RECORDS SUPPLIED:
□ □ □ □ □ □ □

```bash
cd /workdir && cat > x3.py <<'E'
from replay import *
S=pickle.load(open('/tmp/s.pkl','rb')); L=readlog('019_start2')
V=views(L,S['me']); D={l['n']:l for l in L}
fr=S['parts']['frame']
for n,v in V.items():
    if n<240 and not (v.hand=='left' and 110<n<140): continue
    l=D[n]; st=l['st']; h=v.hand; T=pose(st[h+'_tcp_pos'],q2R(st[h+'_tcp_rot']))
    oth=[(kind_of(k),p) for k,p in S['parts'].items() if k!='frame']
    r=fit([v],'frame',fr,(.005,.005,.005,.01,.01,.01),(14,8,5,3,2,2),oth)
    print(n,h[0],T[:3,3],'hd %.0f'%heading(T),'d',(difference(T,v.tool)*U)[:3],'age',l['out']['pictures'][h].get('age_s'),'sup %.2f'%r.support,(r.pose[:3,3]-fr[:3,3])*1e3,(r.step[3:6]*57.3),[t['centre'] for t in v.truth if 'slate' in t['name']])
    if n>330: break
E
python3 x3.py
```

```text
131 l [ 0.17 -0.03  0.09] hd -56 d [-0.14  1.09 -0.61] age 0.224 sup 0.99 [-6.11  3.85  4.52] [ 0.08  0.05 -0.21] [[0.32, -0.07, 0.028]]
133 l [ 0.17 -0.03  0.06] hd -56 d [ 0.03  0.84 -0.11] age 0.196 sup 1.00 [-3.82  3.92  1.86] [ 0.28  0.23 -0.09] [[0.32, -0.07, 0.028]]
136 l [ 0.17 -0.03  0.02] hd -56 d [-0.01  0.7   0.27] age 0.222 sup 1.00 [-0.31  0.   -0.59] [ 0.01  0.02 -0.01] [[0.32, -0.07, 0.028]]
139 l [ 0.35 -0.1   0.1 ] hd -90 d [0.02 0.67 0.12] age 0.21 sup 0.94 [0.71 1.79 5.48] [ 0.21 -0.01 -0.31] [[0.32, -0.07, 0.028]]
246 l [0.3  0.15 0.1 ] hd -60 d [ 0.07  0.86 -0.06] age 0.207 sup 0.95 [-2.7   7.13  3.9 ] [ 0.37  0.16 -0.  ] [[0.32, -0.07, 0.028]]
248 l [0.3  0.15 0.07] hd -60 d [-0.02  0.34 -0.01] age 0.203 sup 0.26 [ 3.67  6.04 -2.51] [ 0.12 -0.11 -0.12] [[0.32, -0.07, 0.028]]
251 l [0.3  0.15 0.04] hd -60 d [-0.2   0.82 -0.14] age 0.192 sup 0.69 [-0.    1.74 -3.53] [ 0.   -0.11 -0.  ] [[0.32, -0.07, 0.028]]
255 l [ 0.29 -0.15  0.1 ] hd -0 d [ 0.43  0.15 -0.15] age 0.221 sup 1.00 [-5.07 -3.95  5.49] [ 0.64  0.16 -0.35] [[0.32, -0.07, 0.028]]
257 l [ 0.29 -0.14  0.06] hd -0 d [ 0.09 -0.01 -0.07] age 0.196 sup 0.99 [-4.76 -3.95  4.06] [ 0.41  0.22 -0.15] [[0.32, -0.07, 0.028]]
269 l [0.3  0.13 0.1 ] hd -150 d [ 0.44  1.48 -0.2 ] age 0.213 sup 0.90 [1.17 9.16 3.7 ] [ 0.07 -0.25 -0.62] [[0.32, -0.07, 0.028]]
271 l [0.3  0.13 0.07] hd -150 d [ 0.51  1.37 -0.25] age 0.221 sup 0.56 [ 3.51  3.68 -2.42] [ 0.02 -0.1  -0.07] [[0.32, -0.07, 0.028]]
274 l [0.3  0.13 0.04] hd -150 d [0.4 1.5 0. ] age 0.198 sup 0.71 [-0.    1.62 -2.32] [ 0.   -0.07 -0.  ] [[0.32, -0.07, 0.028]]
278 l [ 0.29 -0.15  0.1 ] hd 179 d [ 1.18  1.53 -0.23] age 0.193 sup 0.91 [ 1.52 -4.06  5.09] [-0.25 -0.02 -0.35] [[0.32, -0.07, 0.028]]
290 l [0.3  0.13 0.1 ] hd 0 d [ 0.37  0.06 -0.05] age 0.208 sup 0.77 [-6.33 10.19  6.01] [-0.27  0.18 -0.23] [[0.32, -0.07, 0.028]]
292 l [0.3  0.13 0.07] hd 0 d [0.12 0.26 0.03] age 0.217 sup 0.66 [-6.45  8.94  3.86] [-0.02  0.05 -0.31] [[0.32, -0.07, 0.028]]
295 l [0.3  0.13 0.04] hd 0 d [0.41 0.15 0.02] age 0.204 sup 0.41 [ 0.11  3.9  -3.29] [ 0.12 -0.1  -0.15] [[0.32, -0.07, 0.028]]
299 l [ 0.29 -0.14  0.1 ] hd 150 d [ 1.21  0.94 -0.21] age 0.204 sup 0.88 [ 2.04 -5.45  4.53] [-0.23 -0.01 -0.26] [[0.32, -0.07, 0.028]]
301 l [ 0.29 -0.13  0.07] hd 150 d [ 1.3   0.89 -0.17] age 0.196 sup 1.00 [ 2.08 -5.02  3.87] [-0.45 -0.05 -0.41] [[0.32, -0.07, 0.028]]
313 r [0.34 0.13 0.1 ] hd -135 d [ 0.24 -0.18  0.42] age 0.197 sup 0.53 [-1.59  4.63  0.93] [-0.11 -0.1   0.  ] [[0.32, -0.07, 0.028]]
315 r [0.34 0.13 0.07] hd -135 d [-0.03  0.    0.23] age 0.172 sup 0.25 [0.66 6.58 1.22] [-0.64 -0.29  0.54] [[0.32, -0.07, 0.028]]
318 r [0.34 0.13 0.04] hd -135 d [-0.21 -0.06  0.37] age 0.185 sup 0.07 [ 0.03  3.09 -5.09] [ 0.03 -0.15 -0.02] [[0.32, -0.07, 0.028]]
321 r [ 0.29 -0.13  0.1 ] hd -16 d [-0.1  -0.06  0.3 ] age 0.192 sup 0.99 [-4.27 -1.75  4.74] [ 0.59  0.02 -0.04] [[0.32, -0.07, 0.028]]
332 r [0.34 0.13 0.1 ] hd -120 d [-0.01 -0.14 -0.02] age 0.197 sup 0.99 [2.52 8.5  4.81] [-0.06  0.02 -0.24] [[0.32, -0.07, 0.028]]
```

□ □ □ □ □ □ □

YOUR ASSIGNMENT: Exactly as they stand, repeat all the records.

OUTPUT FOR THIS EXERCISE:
```bash
cd /workdir && cat > x3.py <<'E'
from replay import *
S=pickle.load(open('/tmp/s.pkl','rb')); L=readlog('019_start2')
V=views(L,S['me']); D={l['n']:l for l in L}
fr=S['parts']['frame']
for n,v in V.items():
    if n<240 and not (v.hand=='left' and 110<n<140): continue
    l=D[n]; st=l['st']; h=v.hand; T=pose(st[h+'_tcp_pos'],q2R(st[h+'_tcp_rot']))
    oth=[(kind_of(k),p) for k,p in S['parts'].items() if k!='frame']
    r=fit([v],'frame',fr,(.005,.005,.005,.01,.01,.01),(14,8,5,3,2,2),oth)
    print(n,h[0],T[:3,3],'hd %.0f'%heading(T),'d',(difference(T,v.tool)*U)[:3],'age',l['out']['pictures'][h].get('age_s'),'sup %.2f'%r.support,(r.pose[:3,3]-fr[:3,3])*1e3,(r.step[3:6]*57.3),[t['centre'] for t in v.truth if 'slate' in t['name']])
    if n>330: break
E
python3 x3.py
```

```text
131 l [ 0.17 -0.03  0.09] hd -56 d [-0.14  1.09 -0.61] age 0.224 sup 0.99 [-6.11  3.85  4.52] [ 0.08  0.05 -0.21] [[0.32, -0.07, 0.028]]
133 l [ 0.17 -0.03  0.06] hd -56 d [ 0.03  0.84 -0.11] age 0.196 sup 1.00 [-3.82  3.92  1.86] [ 0.28  0.23 -0.09] [[0.32, -0.07, 0.028]]
136 l [ 0.17 -0.03  0.02] hd -56 d [-0.01  0.7   0.27] age 0.222 sup 1.00 [-0.31  0.   -0.59] [ 0.01  0.02 -0.01] [[0.32, -0.07, 0.028]]
139 l [ 0.35 -0.1   0.1 ] hd -90 d [0.02 0.67 0.12] age 0.21 sup 0.94 [0.71 1.79 5.48] [ 0.21 -0.01 -0.31] [[0.32, -0.07, 0.028]]
246 l [0.3  0.15 0.1 ] hd -60 d [ 0.07  0.86 -0.06] age 0.207 sup 0.95 [-2.7   7.13  3.9 ] [ 0.37  0.16 -0.  ] [[0.32, -0.07, 0.028]]
248 l [0.3  0.15 0.07] hd -60 d [-0.02  0.34 -0.01] age 0.203 sup 0.26 [ 3.67  6.04 -2.51] [ 0.12 -0.11 -0.12] [[0.32, -0.07, 0.028]]
251 l [0.3  0.15 0.04] hd -60 d [-0.2   0.82 -0.14] age 0.192 sup 0.69 [-0.    1.74 -3.53] [ 0.   -0.11 -0.  ] [[0.32, -0.07, 0.028]]
255 l [ 0.29 -0.15  0.1 ] hd -0 d [ 0.43  0.15 -0.15] age 0.221 sup 1.00 [-5.07 -3.95  5.49] [ 0.64  0.16 -0.35] [[0.32, -0.07, 0.028]]
257 l [ 0.29 -0.14  0.06] hd -0 d [ 0.09 -0.01 -0.07] age 0.196 sup 0.99 [-4.76 -3.95  4.06] [ 0.41  0.22 -0.15] [[0.32, -0.07, 0.028]]
269 l [0.3  0.13 0.1 ] hd -150 d [ 0.44  1.48 -0.2 ] age 0.213 sup 0.90 [1.17 9.16 3.7 ] [ 0.07 -0.25 -0.62] [[0.32, -0.07, 0.028]]
271 l [0.3  0.13 0.07] hd -150 d [ 0.51  1.37 -0.25] age 0.221 sup 0.56 [ 3.51  3.68 -2.42] [ 0.02 -0.1  -0.07] [[0.32, -0.07, 0.028]]
274 l [0.3  0.13 0.04] hd -150 d [0.4 1.5 0. ] age 0.198 sup 0.71 [-0.    1.62 -2.32] [ 0.   -0.07 -0.  ] [[0.32, -0.07, 0.028]]
278 l [ 0.29 -0.15  0.1 ] hd 179 d [ 1.18  1.53 -0.23] age 0.193 sup 0.91 [ 1.52 -4.06  5.09] [-0.25 -0.02 -0.35] [[0.32, -0.07, 0.028]]
290 l [0.3  0.13 0.1 ] hd 0 d [ 0.37  0.06 -0.05] age 0.208 sup 0.77 [-6.33 10.19  6.01] [-0.27  0.18 -0.23] [[0.32, -0.07, 0.028]]
292 l [0.3  0.13 0.07] hd 0 d [0.12 0.26 0.03] age 0.217 sup 0.66 [-6.45  8.94  3.86] [-0.02  0.05 -0.31] [[0.32, -0.07, 0.028]]
295 l [0.3  0.13 0.04] hd 0 d [0.41 0.15 0.02] age 0.204 sup 0.41 [ 0.11  3.9  -3.29] [ 0.12 -0.1  -0.15] [[0.32, -0.07, 0.028]]
299 l [ 0.29 -0.14  0.1 ] hd 150 d [ 1.21  0.94 -0.21] age 0.204 sup 0.88 [ 2.04 -5.45  4.53] [-0.23 -0.01 -0.26] [[0.32, -0.07, 0.028]]
301 l [ 0.29 -0.13  0.07] hd 150 d [ 1.3   0.89 -0.17] age 0.196 sup 1.00 [ 2.08 -5.02  3.87] [-0.45 -0.05 -0.41] [[0.32, -0.07, 0.028]]
313 r [0.34 0.13 0.1 ] hd -135 d [ 0.24 -0.18  0.42] age 0.197 sup 0.53 [-1.59  4.63  0.93] [-0.11 -0.1   0.  ] [[0.32, -0.07, 0.028]]
315 r [0.34 0.13 0.07] hd -135 d [-0.03  0.    0.23] age 0.172 sup 0.25 [0.66 6.58 1.22] [-0.64 -0.29  0.54] [[0.32, -0.07, 0.028]]
318 r [0.34 0.13 0.04] hd -135 d [-0.21 -0.06  0.37] age 0.185 sup 0.07 [ 0.03  3.09 -5.09] [ 0.03 -0.15 -0.02] [[0.32, -0.07, 0.028]]
321 r [ 0.29 -0.13  0.1 ] hd -16 d [-0.1  -0.06  0.3 ] age 0.192 sup 0.99 [-4.27 -1.75  4.74] [ 0.59  0.02 -0.04] [[0.32, -0.07, 0.028]]
332 r [0.34 0.13 0.1 ] hd -120 d [-0.01 -0.14 -0.02] age 0.197 sup 0.99 [2.52 8.5  4.81] [-0.06  0.02 -0.24] [[0.32, -0.07, 0.028]]
```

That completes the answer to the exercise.